By Megan Willome 15 Comments


Thank You Notes is a monthly prompt that focuses on expressing our thanks to a particular person, place, or thing — in poems, paragraphs, or pictures. This month we’re crafting thank you’s to notepads.

I keep a notepad in the kitchen by the phone charger/speaker dock. Sometimes I make notes to myself (“finish JC & send”), and sometimes I leave a note for loved ones (“At yoga. Love, Mom”). Most of my notepads come from the Children’s Art Project of the MD Anderson Cancer Center. On what do you write notes? What do you write? Do you use a particular color of pen or do you need the security of an eraser?

Prompt Guidelines and Options

1. Be specific. Think nouns instead of adjectives. If you are crafting a pictorial thanks, show us something unusual or intriguing that we might not have otherwise noticed if we hadn’t seen your picture.

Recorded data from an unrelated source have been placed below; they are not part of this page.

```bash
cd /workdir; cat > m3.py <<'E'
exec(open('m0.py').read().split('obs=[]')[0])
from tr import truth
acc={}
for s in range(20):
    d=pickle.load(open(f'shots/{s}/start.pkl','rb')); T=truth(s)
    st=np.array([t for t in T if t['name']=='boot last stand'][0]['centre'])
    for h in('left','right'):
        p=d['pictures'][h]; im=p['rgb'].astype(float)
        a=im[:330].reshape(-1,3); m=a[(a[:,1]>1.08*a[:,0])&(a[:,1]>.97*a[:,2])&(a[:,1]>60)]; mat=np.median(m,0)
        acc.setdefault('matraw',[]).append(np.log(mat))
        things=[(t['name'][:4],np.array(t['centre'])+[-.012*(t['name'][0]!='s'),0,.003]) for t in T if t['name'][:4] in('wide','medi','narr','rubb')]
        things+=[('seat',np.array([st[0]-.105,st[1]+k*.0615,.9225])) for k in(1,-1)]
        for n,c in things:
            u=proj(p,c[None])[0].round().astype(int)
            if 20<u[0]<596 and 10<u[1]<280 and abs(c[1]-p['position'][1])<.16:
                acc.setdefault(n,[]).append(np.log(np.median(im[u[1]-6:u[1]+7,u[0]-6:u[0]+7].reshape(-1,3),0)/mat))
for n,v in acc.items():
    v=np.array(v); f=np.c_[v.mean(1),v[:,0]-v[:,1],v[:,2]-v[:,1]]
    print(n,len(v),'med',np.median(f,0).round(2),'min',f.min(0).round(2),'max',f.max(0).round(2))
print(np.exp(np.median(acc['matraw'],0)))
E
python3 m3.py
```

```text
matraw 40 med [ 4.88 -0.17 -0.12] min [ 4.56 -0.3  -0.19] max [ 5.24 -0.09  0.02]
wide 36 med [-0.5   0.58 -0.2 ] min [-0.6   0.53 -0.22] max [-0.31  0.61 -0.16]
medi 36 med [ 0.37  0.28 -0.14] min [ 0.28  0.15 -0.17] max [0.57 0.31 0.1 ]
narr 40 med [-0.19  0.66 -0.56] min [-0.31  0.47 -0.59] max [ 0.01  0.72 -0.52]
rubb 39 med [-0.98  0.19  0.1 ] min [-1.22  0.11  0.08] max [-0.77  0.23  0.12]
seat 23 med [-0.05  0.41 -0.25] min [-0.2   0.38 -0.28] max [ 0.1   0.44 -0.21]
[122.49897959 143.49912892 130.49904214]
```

2. Consider fitting the form of your poem, paragraph, or picture to mirror the nature of the person, place, or thing to which you are expressing thanks. A sonnet is different from a villanelle, for instance. Maybe one would be more fitting than the other.

3. Consider playing Taboo and try writing without using the words and phrases thanks, thank you, gratitude, or grateful.

4. Consider doing a little research about your subject: its history, associated words (and their etymologies), music, art, sculpture, architecture, fashion, science, and so on. Look for unusual details.

That’s it! We look forward to your creative thank you notes.

 

Photo by Erich Ferdinand, Creative Commons, via Flickr. Post by Megan Willome, author of The Joy of Poetry.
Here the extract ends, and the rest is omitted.